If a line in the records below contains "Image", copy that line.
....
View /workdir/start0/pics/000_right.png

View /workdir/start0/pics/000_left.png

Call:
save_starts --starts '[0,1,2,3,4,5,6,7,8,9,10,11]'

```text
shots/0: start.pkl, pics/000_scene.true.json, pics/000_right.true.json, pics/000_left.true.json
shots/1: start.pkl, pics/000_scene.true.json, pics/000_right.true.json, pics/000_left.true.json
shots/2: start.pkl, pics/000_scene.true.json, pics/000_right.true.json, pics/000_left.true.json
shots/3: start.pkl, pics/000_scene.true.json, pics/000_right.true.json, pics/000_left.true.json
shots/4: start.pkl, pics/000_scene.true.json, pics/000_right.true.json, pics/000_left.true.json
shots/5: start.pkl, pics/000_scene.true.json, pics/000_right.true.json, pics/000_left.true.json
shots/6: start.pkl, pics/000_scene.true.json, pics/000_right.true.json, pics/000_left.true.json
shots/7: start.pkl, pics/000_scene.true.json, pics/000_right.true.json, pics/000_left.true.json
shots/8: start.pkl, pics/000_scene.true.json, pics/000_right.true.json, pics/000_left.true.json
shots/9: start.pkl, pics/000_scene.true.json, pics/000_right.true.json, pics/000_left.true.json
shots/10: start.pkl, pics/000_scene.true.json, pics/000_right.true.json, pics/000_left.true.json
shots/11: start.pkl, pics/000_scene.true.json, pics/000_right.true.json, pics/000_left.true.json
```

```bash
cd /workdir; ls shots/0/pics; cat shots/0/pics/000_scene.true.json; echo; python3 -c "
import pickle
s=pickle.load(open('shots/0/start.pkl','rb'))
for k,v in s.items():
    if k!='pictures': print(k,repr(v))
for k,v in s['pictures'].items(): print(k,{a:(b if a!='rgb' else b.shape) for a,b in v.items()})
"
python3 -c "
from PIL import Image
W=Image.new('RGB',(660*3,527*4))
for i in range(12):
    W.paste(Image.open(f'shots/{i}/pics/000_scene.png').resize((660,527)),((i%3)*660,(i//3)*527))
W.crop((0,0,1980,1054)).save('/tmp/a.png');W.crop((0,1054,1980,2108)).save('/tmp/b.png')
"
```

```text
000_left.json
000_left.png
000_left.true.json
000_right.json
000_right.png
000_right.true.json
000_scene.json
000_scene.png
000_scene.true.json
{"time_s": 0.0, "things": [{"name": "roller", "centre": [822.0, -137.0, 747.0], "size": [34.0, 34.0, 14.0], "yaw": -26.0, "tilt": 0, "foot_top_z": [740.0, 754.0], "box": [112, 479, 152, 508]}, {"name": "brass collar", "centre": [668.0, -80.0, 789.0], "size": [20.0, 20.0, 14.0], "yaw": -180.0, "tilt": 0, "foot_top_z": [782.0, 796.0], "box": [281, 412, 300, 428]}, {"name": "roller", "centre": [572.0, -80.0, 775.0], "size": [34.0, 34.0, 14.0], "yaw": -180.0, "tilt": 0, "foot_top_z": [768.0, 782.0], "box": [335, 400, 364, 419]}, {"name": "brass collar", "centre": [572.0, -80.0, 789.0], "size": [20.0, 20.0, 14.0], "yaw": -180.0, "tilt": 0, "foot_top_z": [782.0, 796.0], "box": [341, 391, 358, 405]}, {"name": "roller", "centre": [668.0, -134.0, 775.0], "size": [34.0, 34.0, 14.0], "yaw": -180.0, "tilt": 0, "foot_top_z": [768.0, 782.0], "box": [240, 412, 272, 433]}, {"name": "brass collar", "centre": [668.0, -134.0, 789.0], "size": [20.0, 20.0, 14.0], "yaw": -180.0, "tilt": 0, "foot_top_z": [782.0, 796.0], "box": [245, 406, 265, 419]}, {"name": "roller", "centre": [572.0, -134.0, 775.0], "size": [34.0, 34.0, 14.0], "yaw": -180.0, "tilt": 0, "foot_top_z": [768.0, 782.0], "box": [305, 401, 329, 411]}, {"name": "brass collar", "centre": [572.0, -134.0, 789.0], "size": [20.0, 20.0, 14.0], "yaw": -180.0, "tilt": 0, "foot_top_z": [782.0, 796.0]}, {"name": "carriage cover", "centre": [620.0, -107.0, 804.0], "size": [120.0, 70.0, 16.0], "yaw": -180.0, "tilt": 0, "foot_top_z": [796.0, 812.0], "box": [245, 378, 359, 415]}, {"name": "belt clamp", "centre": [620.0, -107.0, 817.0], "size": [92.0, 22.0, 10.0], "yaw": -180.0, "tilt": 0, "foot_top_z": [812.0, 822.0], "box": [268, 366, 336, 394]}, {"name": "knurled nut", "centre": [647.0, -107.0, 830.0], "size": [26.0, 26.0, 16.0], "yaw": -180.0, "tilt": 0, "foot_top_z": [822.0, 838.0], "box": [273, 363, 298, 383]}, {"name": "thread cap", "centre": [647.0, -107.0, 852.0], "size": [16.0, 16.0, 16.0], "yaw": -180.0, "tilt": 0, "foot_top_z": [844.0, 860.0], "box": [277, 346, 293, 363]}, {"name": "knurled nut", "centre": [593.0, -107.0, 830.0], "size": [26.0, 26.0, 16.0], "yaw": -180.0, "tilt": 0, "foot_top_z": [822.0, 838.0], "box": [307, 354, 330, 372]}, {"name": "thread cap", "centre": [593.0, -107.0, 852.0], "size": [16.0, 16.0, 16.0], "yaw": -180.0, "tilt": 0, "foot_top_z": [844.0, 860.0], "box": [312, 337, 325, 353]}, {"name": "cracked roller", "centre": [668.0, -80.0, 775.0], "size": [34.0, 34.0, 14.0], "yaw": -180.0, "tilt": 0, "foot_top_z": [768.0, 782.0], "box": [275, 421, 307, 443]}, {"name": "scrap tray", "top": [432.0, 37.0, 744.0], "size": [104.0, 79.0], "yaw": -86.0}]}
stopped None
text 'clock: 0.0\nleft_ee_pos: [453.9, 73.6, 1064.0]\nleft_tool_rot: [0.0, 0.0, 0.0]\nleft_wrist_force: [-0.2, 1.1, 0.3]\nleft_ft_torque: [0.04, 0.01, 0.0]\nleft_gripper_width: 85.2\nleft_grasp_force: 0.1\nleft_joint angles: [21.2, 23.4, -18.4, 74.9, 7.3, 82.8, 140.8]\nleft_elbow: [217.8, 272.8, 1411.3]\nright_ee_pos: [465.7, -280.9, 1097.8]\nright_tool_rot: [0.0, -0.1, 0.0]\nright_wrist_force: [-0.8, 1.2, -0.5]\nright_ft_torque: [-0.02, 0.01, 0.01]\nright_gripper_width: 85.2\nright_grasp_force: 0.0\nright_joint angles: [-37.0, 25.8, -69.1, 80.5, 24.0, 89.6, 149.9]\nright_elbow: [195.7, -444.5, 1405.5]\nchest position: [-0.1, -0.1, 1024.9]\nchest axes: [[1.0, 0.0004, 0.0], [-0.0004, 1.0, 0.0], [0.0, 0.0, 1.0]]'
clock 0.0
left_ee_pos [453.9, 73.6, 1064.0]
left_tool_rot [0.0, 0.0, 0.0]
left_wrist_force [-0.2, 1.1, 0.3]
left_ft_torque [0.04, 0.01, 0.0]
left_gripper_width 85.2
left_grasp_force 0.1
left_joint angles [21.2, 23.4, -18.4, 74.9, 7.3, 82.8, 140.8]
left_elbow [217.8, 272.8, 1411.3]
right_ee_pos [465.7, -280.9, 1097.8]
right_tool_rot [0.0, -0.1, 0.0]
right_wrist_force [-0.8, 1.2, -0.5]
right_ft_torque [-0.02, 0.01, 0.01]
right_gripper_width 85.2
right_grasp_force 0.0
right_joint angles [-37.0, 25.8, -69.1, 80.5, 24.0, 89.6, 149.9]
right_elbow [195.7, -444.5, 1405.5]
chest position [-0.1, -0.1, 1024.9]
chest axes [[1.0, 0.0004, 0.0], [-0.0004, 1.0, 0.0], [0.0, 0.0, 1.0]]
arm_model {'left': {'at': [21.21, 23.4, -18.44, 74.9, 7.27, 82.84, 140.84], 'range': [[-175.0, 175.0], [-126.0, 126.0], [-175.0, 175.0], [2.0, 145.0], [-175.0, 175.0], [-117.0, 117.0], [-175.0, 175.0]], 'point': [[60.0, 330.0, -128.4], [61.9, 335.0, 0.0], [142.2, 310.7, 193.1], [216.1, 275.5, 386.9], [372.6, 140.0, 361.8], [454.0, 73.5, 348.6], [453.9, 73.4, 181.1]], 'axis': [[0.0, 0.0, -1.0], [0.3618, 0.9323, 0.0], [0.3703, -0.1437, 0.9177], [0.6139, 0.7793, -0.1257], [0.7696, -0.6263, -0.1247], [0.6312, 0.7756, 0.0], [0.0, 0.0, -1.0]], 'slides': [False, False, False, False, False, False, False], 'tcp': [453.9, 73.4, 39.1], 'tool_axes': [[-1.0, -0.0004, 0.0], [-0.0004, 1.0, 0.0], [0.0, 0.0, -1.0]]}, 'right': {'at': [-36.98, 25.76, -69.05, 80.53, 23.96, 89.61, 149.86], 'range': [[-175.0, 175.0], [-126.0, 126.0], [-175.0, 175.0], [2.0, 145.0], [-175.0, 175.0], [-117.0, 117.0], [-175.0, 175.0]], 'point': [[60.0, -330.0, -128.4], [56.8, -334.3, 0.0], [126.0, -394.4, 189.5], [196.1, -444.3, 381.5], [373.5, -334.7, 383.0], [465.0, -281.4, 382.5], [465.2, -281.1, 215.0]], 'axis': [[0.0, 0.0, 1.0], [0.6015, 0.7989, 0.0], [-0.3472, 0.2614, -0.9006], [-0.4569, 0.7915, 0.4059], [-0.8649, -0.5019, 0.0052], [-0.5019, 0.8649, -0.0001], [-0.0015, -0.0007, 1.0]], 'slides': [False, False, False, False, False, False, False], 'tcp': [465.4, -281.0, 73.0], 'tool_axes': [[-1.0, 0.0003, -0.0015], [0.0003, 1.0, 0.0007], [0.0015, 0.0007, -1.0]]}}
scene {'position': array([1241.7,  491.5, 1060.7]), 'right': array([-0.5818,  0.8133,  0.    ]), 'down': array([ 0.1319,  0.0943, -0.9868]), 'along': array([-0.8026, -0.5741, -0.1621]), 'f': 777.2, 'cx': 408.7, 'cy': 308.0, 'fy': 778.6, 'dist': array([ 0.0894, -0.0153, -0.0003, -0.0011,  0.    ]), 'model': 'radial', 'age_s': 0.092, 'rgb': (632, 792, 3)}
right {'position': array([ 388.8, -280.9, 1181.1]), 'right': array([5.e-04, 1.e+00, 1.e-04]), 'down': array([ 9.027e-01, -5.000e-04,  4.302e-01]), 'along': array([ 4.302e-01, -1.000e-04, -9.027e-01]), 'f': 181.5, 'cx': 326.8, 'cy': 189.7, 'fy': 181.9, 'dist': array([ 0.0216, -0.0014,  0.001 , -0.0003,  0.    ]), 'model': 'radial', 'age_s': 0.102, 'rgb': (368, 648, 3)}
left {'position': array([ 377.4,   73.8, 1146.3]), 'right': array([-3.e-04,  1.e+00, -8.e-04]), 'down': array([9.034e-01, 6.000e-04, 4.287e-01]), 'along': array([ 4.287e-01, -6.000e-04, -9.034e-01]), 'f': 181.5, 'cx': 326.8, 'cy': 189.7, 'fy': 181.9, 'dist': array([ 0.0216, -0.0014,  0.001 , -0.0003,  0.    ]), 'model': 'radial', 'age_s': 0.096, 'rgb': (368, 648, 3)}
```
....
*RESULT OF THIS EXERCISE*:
from PIL import Image
W=Image.new('RGB',(660*3,527*4))
    W.paste(Image.open(f'shots/{i}/pics/000_scene.png').resize((660,527)),((i%3)*660,(i//3)*527))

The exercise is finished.